板井: はい。オフィシャルではないです 笑。アンオフィシャル。ま、解釈だからさ。

中室: フランクリンって日本でいうと、山田みたいな超メジャーな性だよね。そこが良いなって思ったんだけど。

板井: そこね! 俺は洋服に対して新しい価値観を皆様へ提案したいし、普遍的なものを最高のジャパンクオリティで提案したい。
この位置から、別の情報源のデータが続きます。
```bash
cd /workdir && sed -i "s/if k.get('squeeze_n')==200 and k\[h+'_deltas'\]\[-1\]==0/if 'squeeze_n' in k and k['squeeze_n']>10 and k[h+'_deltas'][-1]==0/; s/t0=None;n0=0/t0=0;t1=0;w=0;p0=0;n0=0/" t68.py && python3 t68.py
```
と当時に、「なんとなくいつもここの服着ちゃうんだよね」というような洋服を作っていけたらと思ってるから、洋服屋さんに向けてじゃなくて、洋服を生業にしていない世界の人達に提案したいと思ってるわけ。

中室: なるほどね。

板井: そう。世界に数パーセントしかいないファッショニスタに向けた、デザイン性の高い洋服作りはしたくなかったの。っていうと語弊があるけどね。ファッショニスタとは逆サイドの人達に、自分が考える安心感のある物作りを提案できれば良いなと。...安心感のある洋服っていうか、心地の良いカジュアルウェアっていうのをお客様に提案していきたいんだよね。

中室: うんうん。いや、いい名前だね。。

板井: いい名前でしょ? 自分で言うのもなんだけど。